Posts Tagged “Giovanni Pierluigi da Palestrina”

Westminster Cathedral Choir, Martin Baker: Tomás Luis de Victoria – Missa De Beata Maria Virgine · Missa Surge propera · Salve reginaGerade hat Sal Pichireddu die wiederveröffentlichte Praetorius-CD „Christmas Music“ mit dem Knabenchor der Westminster Cathedral als geschmackvolle Weihnachtsmusik empfohlen – da schließe ich mich gern mit einer weiteren, neuen Aufnahme dieses Spitzenensembles an, die ebenfalls bei Hyperion Records erschienen ist.
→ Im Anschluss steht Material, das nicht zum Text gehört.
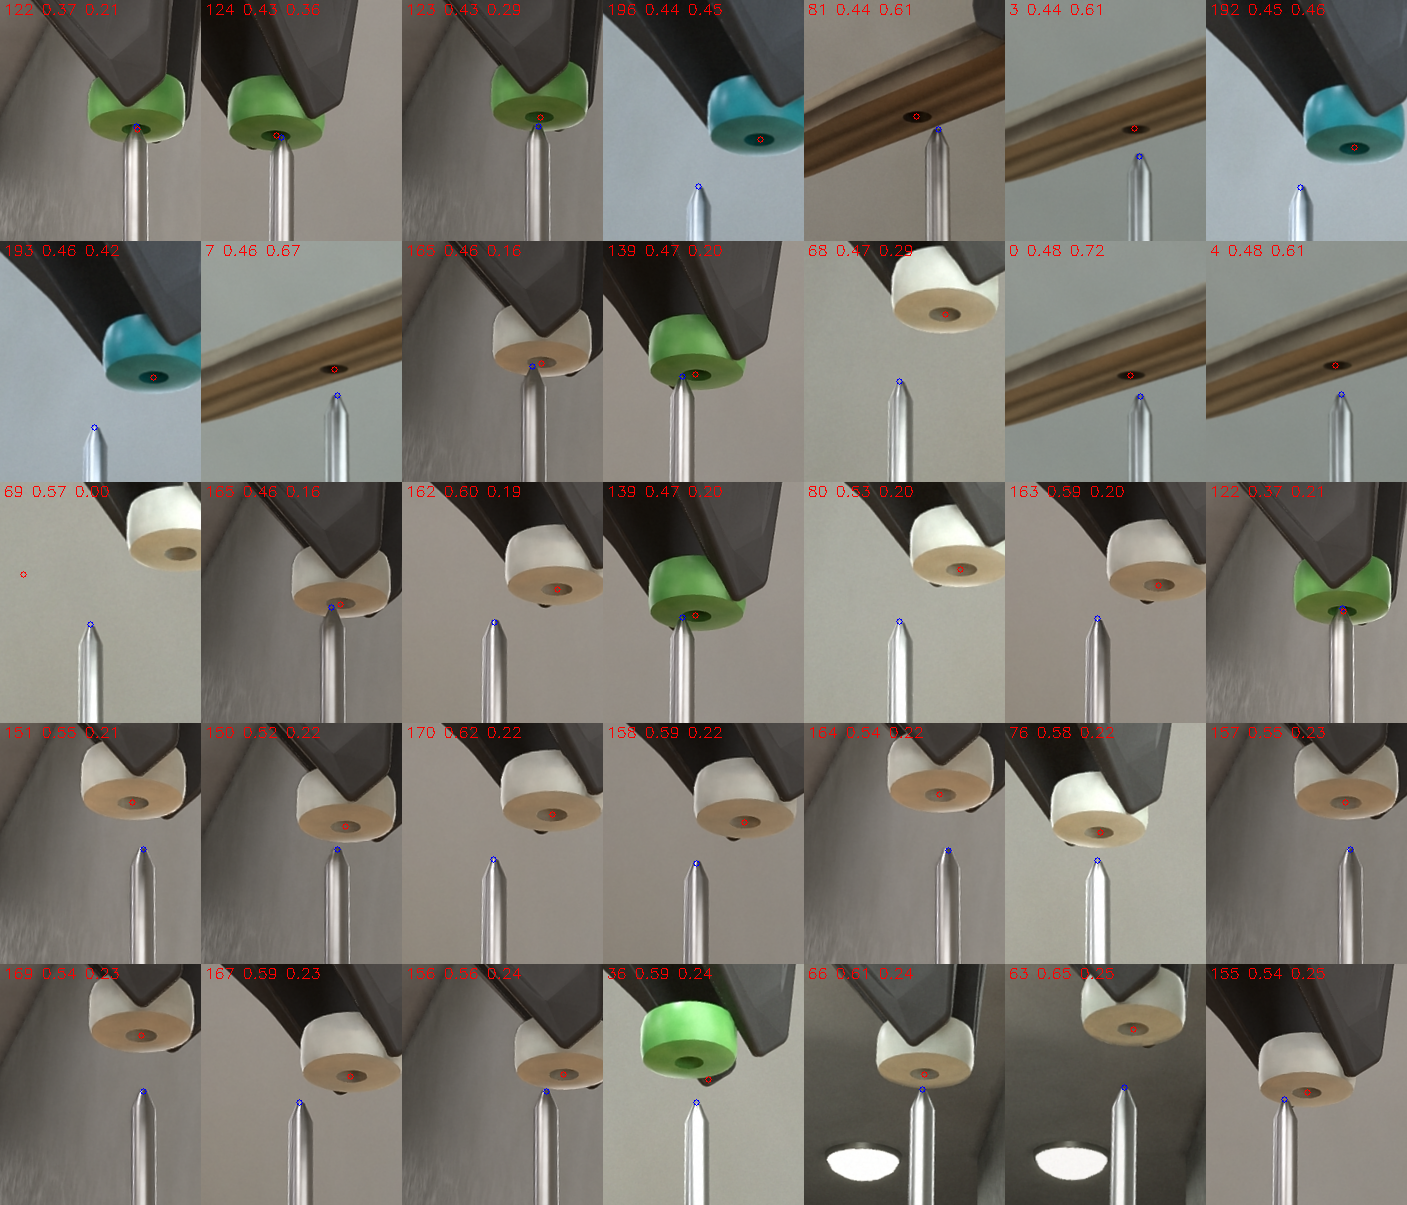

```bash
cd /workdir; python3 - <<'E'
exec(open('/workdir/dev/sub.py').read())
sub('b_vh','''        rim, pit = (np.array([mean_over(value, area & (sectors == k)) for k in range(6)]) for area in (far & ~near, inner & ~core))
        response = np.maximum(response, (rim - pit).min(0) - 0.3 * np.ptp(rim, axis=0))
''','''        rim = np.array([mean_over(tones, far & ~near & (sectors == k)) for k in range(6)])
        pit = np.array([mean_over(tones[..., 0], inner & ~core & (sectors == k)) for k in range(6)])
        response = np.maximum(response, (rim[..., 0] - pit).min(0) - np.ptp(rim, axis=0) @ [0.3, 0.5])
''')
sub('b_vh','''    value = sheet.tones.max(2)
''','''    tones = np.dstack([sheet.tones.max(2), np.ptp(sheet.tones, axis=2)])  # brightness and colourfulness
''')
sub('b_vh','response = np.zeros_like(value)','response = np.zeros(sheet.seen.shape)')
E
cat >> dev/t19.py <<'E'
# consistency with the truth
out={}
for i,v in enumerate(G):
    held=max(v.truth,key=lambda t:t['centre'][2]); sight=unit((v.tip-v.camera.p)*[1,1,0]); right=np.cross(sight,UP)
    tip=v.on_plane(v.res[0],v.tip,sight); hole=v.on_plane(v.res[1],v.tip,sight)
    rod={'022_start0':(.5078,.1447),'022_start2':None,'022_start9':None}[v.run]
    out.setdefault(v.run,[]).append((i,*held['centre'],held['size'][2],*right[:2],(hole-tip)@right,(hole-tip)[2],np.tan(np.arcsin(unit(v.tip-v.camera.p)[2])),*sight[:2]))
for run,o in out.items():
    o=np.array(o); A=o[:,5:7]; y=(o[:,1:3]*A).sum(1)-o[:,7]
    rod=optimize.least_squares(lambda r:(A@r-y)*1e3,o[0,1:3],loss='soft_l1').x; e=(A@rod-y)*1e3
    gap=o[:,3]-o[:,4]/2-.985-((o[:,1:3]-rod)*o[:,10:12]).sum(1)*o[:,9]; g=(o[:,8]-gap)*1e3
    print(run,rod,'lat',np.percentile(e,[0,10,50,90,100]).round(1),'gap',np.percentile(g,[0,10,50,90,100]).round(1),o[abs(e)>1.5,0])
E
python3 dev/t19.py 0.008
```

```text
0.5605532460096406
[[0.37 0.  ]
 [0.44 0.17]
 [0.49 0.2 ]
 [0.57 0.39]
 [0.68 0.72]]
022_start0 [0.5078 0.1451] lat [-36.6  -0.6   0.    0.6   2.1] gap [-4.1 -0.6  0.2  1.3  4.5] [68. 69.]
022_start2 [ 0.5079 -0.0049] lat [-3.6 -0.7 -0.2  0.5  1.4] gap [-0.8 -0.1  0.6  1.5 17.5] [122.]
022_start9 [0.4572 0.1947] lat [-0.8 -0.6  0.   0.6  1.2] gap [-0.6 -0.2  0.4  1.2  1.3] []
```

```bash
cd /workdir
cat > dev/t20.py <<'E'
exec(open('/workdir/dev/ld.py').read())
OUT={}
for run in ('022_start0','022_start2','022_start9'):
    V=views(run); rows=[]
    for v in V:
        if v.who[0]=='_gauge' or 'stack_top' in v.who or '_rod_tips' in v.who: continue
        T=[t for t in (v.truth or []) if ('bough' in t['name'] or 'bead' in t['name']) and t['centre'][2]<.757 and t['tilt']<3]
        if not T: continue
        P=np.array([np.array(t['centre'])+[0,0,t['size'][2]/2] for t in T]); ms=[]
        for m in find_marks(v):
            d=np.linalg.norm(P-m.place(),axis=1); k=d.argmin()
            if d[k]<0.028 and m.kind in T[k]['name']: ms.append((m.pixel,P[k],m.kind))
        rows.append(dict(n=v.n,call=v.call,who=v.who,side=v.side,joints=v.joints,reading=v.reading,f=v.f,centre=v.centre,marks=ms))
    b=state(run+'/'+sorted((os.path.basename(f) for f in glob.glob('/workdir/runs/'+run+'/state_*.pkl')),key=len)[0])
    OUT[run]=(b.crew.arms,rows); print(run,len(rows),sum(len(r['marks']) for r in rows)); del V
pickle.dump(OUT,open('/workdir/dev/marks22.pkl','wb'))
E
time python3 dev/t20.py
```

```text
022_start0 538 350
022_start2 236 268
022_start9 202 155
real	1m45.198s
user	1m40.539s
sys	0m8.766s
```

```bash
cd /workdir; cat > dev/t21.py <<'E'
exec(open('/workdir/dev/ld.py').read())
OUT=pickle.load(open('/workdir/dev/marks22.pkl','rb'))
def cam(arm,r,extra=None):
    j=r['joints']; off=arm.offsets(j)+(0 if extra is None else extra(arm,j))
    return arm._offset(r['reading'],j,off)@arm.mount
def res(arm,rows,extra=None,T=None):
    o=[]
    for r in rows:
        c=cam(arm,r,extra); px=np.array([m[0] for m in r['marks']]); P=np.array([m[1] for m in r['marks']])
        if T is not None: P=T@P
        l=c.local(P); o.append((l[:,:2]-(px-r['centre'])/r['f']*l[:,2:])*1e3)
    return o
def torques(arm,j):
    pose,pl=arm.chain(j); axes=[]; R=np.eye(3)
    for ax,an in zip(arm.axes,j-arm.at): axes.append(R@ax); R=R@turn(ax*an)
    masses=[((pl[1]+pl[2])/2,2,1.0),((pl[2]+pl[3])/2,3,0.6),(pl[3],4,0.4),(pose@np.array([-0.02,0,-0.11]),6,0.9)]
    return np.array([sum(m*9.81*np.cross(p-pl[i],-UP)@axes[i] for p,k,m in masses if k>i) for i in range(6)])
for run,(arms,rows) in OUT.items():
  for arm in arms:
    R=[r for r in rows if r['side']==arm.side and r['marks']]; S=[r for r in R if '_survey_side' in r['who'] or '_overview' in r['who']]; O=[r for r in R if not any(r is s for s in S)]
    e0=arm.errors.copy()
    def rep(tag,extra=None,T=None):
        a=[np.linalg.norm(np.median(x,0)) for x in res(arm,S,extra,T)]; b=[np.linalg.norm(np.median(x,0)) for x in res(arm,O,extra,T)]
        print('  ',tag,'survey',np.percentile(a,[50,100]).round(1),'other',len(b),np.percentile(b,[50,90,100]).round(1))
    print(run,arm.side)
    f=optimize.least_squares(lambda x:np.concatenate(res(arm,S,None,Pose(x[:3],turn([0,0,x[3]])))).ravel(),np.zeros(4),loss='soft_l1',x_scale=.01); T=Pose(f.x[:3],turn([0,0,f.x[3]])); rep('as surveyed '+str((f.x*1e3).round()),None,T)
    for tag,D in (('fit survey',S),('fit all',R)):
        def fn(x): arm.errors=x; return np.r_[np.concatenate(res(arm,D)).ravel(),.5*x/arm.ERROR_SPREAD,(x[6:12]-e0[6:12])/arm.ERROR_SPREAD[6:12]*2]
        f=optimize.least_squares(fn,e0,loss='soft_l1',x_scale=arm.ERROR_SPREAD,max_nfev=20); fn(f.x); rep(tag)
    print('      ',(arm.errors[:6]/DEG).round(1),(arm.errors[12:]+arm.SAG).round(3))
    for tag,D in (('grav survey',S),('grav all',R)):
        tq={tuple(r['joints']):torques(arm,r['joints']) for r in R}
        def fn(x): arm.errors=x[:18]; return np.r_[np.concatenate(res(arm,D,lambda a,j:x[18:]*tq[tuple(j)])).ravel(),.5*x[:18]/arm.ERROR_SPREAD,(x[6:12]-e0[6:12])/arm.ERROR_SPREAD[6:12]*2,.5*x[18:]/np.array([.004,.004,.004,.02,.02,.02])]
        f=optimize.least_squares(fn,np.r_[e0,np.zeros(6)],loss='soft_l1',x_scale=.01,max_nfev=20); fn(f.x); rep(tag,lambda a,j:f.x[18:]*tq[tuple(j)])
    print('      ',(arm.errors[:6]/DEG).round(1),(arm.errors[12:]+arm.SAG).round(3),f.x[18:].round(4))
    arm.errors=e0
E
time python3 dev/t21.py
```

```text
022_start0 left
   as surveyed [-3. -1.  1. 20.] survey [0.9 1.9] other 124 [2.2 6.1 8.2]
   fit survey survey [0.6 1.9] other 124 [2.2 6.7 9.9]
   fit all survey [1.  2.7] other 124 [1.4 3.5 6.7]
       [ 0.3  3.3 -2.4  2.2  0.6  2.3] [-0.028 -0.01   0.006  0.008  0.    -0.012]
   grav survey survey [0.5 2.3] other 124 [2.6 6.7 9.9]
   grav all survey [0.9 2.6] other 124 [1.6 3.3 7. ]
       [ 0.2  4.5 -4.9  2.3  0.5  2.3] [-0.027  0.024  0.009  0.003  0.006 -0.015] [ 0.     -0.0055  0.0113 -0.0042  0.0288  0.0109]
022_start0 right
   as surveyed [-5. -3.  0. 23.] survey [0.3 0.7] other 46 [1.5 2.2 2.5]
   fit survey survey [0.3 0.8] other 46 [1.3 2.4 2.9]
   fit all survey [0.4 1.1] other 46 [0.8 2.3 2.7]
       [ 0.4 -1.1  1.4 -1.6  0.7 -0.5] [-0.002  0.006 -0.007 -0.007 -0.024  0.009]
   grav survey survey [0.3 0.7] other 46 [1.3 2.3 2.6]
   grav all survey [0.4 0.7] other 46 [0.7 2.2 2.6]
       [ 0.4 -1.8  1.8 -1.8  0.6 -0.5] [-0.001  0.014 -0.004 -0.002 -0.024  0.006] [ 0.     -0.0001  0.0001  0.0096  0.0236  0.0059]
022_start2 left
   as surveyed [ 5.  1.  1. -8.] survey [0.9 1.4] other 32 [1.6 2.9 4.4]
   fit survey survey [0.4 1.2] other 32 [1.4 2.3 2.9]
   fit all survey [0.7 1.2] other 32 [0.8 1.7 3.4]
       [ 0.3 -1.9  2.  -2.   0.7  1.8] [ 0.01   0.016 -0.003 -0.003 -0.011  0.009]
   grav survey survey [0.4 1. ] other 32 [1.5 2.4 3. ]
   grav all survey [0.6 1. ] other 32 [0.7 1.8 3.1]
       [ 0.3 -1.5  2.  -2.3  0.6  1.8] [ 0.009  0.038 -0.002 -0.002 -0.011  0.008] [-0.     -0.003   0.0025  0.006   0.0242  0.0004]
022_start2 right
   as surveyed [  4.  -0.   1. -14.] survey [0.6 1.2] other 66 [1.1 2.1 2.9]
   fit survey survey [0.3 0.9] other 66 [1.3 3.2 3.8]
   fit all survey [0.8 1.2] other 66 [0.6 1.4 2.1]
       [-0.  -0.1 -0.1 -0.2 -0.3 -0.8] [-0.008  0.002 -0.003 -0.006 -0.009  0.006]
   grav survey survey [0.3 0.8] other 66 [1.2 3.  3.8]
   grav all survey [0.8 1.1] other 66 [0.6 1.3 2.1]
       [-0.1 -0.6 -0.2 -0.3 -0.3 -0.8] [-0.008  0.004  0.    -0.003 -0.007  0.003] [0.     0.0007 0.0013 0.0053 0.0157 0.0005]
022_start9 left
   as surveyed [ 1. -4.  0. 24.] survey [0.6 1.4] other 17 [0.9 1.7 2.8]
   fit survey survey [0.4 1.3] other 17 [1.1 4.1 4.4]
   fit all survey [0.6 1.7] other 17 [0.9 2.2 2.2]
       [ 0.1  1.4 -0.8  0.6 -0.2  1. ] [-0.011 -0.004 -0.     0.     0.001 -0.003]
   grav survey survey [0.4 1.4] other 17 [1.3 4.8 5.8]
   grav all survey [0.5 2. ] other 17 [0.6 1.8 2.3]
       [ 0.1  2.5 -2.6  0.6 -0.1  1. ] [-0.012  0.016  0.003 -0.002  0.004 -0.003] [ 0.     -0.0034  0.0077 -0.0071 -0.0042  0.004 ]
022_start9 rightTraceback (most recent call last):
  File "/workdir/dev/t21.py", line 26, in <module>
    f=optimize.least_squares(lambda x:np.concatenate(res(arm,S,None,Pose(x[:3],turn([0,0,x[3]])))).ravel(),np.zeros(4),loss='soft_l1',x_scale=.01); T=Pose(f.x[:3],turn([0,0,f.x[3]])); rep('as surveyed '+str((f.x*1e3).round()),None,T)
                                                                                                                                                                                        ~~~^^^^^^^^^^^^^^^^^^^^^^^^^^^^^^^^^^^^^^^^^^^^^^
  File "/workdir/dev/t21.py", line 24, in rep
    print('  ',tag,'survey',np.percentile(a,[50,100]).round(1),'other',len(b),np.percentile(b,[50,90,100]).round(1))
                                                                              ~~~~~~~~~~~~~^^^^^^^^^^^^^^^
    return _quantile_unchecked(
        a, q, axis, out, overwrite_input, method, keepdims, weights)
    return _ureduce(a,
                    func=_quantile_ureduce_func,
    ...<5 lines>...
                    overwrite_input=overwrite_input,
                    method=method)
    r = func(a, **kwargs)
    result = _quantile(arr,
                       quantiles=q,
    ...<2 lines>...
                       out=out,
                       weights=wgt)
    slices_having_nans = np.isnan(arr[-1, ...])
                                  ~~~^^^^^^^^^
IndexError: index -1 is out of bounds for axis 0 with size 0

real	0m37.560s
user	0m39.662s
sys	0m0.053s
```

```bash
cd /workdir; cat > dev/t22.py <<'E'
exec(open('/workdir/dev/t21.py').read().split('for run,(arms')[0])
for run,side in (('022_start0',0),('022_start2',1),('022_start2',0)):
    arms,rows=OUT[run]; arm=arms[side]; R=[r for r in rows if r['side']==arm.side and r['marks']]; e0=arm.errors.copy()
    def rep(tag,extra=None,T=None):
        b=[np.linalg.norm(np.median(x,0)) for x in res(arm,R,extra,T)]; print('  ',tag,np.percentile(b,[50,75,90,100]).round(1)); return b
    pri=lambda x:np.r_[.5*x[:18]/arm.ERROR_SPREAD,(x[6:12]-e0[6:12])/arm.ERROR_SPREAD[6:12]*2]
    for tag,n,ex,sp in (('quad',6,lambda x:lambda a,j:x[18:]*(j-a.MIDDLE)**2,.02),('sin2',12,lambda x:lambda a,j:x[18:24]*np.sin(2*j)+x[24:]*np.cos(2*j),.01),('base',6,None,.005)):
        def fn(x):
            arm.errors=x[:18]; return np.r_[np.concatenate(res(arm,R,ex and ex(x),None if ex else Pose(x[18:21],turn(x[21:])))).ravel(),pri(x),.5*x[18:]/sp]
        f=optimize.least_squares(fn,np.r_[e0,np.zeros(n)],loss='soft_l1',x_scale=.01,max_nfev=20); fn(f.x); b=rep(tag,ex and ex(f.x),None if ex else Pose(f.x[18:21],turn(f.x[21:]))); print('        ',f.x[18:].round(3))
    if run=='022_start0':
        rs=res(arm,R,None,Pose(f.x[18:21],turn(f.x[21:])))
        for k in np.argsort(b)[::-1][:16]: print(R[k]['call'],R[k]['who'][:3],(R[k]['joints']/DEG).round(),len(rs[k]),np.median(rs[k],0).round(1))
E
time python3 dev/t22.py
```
Diese CD ist, theologisch betrachtet, eine perfekte Fortsetzung des Weihnachts-Festkreises und versammelt zwei Marienmessen von Tomás Luis de Victoria, neben der Antiphon „Salve regina“ desselben Meisters und Palestrinas Motette „Surge, propera amica mea, et veni“. Unter der Leitung von Martin Baker setzt der Chor seine Beschäftigung mit dem Werk de Victorias fort und fügt dieser feinen, langen Reihe hörenswerter CDs einen weiteren Titel hinzu, der musikalisch erstklassig, voll spannender Entdeckungen und geistlich nahrhaft ist.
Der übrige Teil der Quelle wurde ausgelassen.